BE IT ENACTED BY THE GENERAL ASSEMBLY OF THE STATE OF DELAWARE:
Section 1. Amend Title 16, Chapter 47 of the Delaware Code by adding a new section 4797 as follows:
“Section 4797. Statewide Authorized Tamper Resistant Prescription Forms.
(a) Effective October 1, 2009, every prescription written in this State by a practitioner shall be written on a statewide authorized tamper-resistant prescription form. This section shall not apply to prescriptions generated within a licensed medical facility that results in the internal dispensing of prescription drugs to any patient receiving treatment in that facility, nor to tamper-resistant prescription forms electronically generated within a licensed medical facility that meet the criteria established by the committee created under this section.
(b) “Statewide Tamper-resistant prescription pads” shall be defined as a prescription pad, which has been authorized by the State for use, and meets the following criteria:
1. Prevention of unauthorized copying,
2. Prevention of erasure or modification; and
3. An ability to prevent counterfeit prescription forms.
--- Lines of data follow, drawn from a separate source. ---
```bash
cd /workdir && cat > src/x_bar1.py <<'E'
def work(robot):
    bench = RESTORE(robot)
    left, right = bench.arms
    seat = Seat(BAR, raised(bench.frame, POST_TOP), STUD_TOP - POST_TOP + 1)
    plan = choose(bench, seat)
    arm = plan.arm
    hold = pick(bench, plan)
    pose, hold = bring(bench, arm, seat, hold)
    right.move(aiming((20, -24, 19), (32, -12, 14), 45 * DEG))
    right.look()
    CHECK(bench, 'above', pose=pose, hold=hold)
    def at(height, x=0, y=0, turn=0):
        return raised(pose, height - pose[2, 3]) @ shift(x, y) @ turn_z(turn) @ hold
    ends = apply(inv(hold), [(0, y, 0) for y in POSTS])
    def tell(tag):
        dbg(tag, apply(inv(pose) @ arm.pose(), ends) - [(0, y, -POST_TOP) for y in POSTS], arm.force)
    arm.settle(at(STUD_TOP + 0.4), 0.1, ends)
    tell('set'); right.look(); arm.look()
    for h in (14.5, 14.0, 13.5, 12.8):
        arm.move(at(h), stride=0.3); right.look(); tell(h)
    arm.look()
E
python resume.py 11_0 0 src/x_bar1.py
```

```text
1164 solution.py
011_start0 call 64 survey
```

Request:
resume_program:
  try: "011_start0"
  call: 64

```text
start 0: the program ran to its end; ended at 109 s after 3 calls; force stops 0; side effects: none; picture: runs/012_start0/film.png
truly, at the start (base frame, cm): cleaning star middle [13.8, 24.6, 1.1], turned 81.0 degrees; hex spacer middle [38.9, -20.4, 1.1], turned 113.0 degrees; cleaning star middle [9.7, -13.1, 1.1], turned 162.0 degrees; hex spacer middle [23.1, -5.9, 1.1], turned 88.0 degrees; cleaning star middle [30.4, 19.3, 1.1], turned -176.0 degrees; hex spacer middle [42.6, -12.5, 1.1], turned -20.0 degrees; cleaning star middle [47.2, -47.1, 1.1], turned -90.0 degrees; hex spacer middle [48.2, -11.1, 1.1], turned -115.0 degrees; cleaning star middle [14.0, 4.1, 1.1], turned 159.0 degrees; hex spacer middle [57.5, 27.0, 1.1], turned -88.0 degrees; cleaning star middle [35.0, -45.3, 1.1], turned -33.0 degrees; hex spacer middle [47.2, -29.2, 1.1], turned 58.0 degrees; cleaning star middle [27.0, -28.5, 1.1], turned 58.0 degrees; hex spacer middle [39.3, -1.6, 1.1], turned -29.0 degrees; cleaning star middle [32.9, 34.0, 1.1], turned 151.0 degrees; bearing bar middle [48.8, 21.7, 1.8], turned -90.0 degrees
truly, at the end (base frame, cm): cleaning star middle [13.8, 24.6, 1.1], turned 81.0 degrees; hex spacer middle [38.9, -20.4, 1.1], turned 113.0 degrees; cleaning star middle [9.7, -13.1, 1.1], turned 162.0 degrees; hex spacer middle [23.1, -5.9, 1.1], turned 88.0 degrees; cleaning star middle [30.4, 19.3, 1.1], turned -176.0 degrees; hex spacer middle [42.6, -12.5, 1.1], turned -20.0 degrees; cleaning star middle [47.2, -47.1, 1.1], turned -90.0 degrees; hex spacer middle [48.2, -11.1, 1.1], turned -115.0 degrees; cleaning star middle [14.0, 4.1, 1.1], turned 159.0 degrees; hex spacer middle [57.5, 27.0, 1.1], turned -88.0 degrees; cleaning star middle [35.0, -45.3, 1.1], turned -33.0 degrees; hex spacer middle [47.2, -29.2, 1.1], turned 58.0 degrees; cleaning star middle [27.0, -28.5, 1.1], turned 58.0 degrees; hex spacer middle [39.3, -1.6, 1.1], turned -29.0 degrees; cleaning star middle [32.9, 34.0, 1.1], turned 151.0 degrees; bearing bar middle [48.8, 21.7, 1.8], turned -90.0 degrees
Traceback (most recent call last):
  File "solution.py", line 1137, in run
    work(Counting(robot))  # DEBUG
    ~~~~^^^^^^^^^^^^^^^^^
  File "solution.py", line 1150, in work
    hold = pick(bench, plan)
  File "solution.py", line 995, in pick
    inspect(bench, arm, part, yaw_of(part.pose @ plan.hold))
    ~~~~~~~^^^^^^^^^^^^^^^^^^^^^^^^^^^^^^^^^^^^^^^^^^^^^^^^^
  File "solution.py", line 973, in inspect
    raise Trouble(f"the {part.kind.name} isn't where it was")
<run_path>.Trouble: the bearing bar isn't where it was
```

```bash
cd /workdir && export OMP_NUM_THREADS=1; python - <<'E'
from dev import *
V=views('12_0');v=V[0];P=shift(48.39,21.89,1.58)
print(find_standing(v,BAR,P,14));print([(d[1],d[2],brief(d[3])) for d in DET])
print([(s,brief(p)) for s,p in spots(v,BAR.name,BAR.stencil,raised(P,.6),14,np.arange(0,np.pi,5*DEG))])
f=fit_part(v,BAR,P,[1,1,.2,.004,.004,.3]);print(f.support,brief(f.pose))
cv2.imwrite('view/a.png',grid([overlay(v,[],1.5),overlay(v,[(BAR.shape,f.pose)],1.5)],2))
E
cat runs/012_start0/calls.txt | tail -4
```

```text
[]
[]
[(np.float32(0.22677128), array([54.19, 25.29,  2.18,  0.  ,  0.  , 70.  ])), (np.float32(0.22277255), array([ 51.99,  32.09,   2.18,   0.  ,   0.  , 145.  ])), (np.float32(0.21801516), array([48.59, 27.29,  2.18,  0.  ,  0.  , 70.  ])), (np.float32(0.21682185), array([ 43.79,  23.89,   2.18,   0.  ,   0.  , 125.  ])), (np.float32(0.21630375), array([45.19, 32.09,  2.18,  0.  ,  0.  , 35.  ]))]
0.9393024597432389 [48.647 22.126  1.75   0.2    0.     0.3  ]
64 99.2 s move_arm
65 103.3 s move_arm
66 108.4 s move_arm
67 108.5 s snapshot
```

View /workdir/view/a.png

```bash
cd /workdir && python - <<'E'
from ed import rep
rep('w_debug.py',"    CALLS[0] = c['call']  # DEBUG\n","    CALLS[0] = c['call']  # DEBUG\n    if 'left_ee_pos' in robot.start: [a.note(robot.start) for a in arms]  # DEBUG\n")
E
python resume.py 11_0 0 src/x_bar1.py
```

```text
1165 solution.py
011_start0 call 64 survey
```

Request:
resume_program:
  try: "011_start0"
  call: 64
(c) The Secretary of the Delaware Department of Safety and Homeland Security (DSHS), or his designee, shall form a committee consisting of representatives of state agencies and private sector interests. The purpose of the committee is to establish a statewide prescription form with specific criteria pursuant to §4797 of this Subchapter to eliminate or significantly reduce prescription fraud. The committee shall develop the standard format and identifying markers on the front and back of the prescription form to be used by practitioners throughout the State of Delaware. “Markers” shall be defined as the specific criteria under this subsection which shall be authorized by the State of Delaware to be used on a statewide prescription form. The committee shall further develop a request for proposal which shall contain the adopted format and criteria approved by the committee to be submitted for bid to the State of Delaware. The committee shall also have the authority to promulgate rules and regulations for the implementation of the provisions of this subsection. The committee shall be comprised of the following members:
1. The Secretary of the Department of Safety and Homeland Security or his or her designee;
2. A representative from the Office of Narcotics and Dangerous Drugs to be appointed by the Secretary of the Department of Safety and Homeland Security;
3. A representative from the Medical Society of Delaware to be appointed by the Governor;
4. A representative from the pharmaceutical industry to be appointed by the Governor;
5. The Director of the Division of Professional Regulation or his or her designee;
6. A representative of the Delaware Healthcare Facilities Association to be appointed by the Governor;
7. The Director of Medicaid and Medical Assistance or his or her designee;
8. A representative of the Board of Pharmacy to be appointed by the Director of the Division of Professional Regulation;
9. A representative from the Delaware Healthcare Association to be appointed by the Governor;
10. A representative from the Office of Controlled Substances to be appointed by the Director of the Division of Professional Regulation;
11. A representative from the Delaware Pharmacists Society to be appointed by the Governor;
12. Two (2) members at-large to be appointed by the Governor of the State of Delaware.
Section 2. The Committee shall be formed no later than ninety days from the date of enactment and expire upon completion and adoption of the request for proposal, but no later than October 1, 2009.